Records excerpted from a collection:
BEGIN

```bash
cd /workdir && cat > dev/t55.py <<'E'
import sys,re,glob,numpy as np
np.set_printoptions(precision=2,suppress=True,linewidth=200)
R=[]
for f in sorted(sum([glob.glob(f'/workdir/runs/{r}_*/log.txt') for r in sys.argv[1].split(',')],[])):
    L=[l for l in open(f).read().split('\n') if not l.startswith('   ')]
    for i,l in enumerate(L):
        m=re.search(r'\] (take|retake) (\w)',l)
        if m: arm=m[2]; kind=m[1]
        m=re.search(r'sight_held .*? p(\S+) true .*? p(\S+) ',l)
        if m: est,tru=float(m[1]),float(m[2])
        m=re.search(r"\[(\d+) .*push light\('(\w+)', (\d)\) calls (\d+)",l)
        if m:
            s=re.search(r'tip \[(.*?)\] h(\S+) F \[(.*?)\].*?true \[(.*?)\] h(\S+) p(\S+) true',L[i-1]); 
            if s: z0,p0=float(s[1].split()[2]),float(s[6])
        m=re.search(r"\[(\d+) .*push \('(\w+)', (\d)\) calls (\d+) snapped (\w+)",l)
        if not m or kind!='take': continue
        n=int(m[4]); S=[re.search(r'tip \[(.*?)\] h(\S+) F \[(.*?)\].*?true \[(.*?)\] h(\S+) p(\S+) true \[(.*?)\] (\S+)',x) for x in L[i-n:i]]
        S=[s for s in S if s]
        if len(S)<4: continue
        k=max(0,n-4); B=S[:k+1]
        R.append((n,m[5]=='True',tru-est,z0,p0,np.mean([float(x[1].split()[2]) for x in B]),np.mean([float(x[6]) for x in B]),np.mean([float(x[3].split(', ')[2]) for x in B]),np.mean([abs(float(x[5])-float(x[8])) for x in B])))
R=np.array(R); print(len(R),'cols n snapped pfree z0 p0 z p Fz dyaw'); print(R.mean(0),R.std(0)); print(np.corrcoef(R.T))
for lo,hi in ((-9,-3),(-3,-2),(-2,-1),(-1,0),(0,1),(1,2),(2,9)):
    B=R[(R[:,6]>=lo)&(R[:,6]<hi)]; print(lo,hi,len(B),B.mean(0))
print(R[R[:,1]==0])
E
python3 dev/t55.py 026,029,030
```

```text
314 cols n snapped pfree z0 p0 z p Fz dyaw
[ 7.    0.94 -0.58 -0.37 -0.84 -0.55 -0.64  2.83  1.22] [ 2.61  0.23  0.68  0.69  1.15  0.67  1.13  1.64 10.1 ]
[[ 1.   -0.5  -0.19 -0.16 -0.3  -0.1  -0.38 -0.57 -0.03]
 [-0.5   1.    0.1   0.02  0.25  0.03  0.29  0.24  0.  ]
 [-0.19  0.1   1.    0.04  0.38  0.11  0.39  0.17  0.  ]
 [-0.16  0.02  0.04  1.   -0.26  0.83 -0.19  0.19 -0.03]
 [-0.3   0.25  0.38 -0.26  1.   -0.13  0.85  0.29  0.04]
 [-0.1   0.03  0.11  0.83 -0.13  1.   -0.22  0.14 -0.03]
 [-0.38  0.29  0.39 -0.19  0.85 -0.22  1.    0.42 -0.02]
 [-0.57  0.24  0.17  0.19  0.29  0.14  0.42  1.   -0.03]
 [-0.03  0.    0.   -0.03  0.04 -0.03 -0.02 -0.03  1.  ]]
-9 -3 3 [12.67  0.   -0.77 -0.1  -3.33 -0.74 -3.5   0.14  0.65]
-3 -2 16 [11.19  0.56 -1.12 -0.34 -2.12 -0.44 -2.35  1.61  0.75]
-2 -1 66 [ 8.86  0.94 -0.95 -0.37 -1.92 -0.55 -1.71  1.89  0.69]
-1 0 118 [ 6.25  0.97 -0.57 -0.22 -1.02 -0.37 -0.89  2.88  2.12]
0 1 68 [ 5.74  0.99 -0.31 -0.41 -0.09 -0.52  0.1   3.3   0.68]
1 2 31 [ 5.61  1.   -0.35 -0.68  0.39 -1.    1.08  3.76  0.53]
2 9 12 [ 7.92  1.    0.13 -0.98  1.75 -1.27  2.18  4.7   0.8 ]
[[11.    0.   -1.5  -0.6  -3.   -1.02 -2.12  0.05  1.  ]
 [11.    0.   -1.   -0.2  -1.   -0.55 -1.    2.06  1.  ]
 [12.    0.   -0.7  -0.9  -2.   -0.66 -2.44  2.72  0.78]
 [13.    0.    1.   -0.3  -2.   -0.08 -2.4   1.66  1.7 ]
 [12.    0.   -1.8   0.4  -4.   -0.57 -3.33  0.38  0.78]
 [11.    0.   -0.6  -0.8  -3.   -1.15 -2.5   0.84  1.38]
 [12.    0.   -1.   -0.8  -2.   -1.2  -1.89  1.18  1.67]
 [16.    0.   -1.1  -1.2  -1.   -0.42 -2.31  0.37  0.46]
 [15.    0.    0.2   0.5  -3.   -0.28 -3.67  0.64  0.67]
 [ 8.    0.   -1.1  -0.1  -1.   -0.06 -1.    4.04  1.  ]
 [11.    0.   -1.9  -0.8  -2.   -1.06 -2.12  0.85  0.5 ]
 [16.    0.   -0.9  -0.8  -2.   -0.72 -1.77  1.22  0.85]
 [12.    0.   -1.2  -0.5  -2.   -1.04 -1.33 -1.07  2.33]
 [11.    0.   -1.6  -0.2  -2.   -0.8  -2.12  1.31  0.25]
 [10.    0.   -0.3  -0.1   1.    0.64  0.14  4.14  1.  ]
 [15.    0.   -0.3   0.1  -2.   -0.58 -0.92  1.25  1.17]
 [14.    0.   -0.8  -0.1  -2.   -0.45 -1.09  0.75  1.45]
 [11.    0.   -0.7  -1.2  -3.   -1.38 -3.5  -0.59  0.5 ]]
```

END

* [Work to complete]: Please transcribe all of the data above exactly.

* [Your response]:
```bash
cd /workdir && cat > dev/t55.py <<'E'
import sys,re,glob,numpy as np
np.set_printoptions(precision=2,suppress=True,linewidth=200)
R=[]
for f in sorted(sum([glob.glob(f'/workdir/runs/{r}_*/log.txt') for r in sys.argv[1].split(',')],[])):
    L=[l for l in open(f).read().split('\n') if not l.startswith('   ')]
    for i,l in enumerate(L):
        m=re.search(r'\] (take|retake) (\w)',l)
        if m: arm=m[2]; kind=m[1]
        m=re.search(r'sight_held .*? p(\S+) true .*? p(\S+) ',l)
        if m: est,tru=float(m[1]),float(m[2])
        m=re.search(r"\[(\d+) .*push light\('(\w+)', (\d)\) calls (\d+)",l)
        if m:
            s=re.search(r'tip \[(.*?)\] h(\S+) F \[(.*?)\].*?true \[(.*?)\] h(\S+) p(\S+) true',L[i-1]); 
            if s: z0,p0=float(s[1].split()[2]),float(s[6])
        m=re.search(r"\[(\d+) .*push \('(\w+)', (\d)\) calls (\d+) snapped (\w+)",l)
        if not m or kind!='take': continue
        n=int(m[4]); S=[re.search(r'tip \[(.*?)\] h(\S+) F \[(.*?)\].*?true \[(.*?)\] h(\S+) p(\S+) true \[(.*?)\] (\S+)',x) for x in L[i-n:i]]
        S=[s for s in S if s]
        if len(S)<4: continue
        k=max(0,n-4); B=S[:k+1]
        R.append((n,m[5]=='True',tru-est,z0,p0,np.mean([float(x[1].split()[2]) for x in B]),np.mean([float(x[6]) for x in B]),np.mean([float(x[3].split(', ')[2]) for x in B]),np.mean([abs(float(x[5])-float(x[8])) for x in B])))
R=np.array(R); print(len(R),'cols n snapped pfree z0 p0 z p Fz dyaw'); print(R.mean(0),R.std(0)); print(np.corrcoef(R.T))
for lo,hi in ((-9,-3),(-3,-2),(-2,-1),(-1,0),(0,1),(1,2),(2,9)):
    B=R[(R[:,6]>=lo)&(R[:,6]<hi)]; print(lo,hi,len(B),B.mean(0))
print(R[R[:,1]==0])
E
python3 dev/t55.py 026,029,030
```

```text
314 cols n snapped pfree z0 p0 z p Fz dyaw
[ 7.    0.94 -0.58 -0.37 -0.84 -0.55 -0.64  2.83  1.22] [ 2.61  0.23  0.68  0.69  1.15  0.67  1.13  1.64 10.1 ]
[[ 1.   -0.5  -0.19 -0.16 -0.3  -0.1  -0.38 -0.57 -0.03]
 [-0.5   1.    0.1   0.02  0.25  0.03  0.29  0.24  0.  ]
 [-0.19  0.1   1.    0.04  0.38  0.11  0.39  0.17  0.  ]
 [-0.16  0.02  0.04  1.   -0.26  0.83 -0.19  0.19 -0.03]
 [-0.3   0.25  0.38 -0.26  1.   -0.13  0.85  0.29  0.04]
 [-0.1   0.03  0.11  0.83 -0.13  1.   -0.22  0.14 -0.03]
 [-0.38  0.29  0.39 -0.19  0.85 -0.22  1.    0.42 -0.02]
 [-0.57  0.24  0.17  0.19  0.29  0.14  0.42  1.   -0.03]
 [-0.03  0.    0.   -0.03  0.04 -0.03 -0.02 -0.03  1.  ]]
-9 -3 3 [12.67  0.   -0.77 -0.1  -3.33 -0.74 -3.5   0.14  0.65]
-3 -2 16 [11.19  0.56 -1.12 -0.34 -2.12 -0.44 -2.35  1.61  0.75]
-2 -1 66 [ 8.86  0.94 -0.95 -0.37 -1.92 -0.55 -1.71  1.89  0.69]
-1 0 118 [ 6.25  0.97 -0.57 -0.22 -1.02 -0.37 -0.89  2.88  2.12]
0 1 68 [ 5.74  0.99 -0.31 -0.41 -0.09 -0.52  0.1   3.3   0.68]
1 2 31 [ 5.61  1.   -0.35 -0.68  0.39 -1.    1.08  3.76  0.53]
2 9 12 [ 7.92  1.    0.13 -0.98  1.75 -1.27  2.18  4.7   0.8 ]
[[11.    0.   -1.5  -0.6  -3.   -1.02 -2.12  0.05  1.  ]
 [11.    0.   -1.   -0.2  -1.   -0.55 -1.    2.06  1.  ]
 [12.    0.   -0.7  -0.9  -2.   -0.66 -2.44  2.72  0.78]
 [13.    0.    1.   -0.3  -2.   -0.08 -2.4   1.66  1.7 ]
 [12.    0.   -1.8   0.4  -4.   -0.57 -3.33  0.38  0.78]
 [11.    0.   -0.6  -0.8  -3.   -1.15 -2.5   0.84  1.38]
 [12.    0.   -1.   -0.8  -2.   -1.2  -1.89  1.18  1.67]
 [16.    0.   -1.1  -1.2  -1.   -0.42 -2.31  0.37  0.46]
 [15.    0.    0.2   0.5  -3.   -0.28 -3.67  0.64  0.67]
 [ 8.    0.   -1.1  -0.1  -1.   -0.06 -1.    4.04  1.  ]
 [11.    0.   -1.9  -0.8  -2.   -1.06 -2.12  0.85  0.5 ]
 [16.    0.   -0.9  -0.8  -2.   -0.72 -1.77  1.22  0.85]
 [12.    0.   -1.2  -0.5  -2.   -1.04 -1.33 -1.07  2.33]
 [11.    0.   -1.6  -0.2  -2.   -0.8  -2.12  1.31  0.25]
 [10.    0.   -0.3  -0.1   1.    0.64  0.14  4.14  1.  ]
 [15.    0.   -0.3   0.1  -2.   -0.58 -0.92  1.25  1.17]
 [14.    0.   -0.8  -0.1  -2.   -0.45 -1.09  0.75  1.45]
 [11.    0.   -0.7  -1.2  -3.   -1.38 -3.5  -0.59  0.5 ]]
```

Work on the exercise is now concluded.